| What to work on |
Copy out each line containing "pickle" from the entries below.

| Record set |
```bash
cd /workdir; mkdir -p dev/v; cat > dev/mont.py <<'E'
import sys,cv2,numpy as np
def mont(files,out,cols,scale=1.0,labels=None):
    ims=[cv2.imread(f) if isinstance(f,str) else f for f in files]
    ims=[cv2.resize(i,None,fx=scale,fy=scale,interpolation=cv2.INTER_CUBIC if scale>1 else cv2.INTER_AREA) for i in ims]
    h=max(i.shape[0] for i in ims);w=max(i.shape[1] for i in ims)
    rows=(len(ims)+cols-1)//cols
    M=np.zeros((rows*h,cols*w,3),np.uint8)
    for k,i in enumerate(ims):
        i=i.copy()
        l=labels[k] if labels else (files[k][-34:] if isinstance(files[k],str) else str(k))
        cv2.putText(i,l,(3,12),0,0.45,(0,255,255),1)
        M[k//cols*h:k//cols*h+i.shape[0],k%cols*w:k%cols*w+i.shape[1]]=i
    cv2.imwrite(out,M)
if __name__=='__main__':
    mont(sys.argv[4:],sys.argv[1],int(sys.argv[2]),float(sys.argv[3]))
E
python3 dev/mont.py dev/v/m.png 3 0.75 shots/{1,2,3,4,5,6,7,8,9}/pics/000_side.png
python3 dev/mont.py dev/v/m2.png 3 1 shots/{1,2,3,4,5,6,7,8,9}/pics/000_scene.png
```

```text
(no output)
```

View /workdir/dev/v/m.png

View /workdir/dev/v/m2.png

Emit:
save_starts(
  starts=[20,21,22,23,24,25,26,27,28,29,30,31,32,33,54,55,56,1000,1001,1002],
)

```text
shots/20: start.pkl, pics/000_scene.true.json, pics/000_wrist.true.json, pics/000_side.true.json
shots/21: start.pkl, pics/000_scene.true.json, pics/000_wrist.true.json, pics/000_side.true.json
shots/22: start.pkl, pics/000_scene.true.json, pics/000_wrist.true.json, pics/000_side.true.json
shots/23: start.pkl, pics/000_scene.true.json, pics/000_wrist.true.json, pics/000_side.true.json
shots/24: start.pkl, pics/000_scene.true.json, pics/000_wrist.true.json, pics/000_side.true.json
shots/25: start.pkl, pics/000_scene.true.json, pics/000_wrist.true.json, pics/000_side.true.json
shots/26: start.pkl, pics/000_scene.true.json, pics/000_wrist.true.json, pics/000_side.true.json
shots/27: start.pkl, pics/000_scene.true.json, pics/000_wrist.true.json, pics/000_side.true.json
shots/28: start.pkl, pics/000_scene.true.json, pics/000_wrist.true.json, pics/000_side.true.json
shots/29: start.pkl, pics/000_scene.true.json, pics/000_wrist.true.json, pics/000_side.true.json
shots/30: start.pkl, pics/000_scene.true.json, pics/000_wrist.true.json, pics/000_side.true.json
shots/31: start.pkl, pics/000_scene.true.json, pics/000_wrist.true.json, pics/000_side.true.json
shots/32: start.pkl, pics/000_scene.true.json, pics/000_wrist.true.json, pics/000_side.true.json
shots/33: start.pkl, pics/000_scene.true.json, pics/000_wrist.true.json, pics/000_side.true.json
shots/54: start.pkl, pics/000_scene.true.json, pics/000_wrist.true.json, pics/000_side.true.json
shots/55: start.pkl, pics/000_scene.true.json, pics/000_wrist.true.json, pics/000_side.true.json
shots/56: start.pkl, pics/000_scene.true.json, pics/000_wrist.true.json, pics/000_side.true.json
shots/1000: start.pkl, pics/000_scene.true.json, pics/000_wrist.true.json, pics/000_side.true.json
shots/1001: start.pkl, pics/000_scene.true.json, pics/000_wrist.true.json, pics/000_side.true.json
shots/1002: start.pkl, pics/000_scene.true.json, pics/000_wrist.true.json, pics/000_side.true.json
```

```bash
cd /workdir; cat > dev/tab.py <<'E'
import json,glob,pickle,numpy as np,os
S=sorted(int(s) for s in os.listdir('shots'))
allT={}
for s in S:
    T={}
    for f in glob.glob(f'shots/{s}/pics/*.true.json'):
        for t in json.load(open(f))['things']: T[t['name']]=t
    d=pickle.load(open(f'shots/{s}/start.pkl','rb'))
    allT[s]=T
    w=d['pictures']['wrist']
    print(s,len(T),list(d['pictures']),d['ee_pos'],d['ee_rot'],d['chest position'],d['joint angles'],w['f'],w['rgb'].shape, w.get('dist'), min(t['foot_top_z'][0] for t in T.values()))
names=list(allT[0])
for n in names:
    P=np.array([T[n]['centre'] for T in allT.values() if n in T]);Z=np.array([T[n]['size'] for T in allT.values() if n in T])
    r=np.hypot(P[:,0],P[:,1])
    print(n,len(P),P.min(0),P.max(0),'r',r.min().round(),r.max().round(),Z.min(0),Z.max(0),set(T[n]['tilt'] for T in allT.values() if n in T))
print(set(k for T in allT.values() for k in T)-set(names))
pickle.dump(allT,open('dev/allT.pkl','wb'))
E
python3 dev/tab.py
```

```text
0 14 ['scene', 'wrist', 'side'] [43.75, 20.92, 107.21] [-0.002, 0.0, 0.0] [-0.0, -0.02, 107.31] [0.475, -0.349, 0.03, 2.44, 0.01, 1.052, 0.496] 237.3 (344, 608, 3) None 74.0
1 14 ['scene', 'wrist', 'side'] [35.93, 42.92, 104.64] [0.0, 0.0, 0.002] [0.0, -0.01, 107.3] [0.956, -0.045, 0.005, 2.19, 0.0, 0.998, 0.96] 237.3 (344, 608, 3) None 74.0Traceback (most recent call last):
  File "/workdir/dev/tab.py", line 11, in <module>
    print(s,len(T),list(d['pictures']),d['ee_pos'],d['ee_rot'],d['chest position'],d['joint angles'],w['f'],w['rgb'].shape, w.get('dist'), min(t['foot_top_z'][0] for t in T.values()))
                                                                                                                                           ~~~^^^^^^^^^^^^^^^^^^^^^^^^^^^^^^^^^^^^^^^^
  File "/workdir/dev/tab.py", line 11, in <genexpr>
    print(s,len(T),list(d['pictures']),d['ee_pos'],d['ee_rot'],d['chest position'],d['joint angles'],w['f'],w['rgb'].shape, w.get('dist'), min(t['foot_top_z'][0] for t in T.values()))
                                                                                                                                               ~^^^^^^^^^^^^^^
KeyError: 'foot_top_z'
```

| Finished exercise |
import json,glob,pickle,numpy as np,os
    d=pickle.load(open(f'shots/{s}/start.pkl','rb'))
pickle.dump(allT,open('dev/allT.pkl','wb'))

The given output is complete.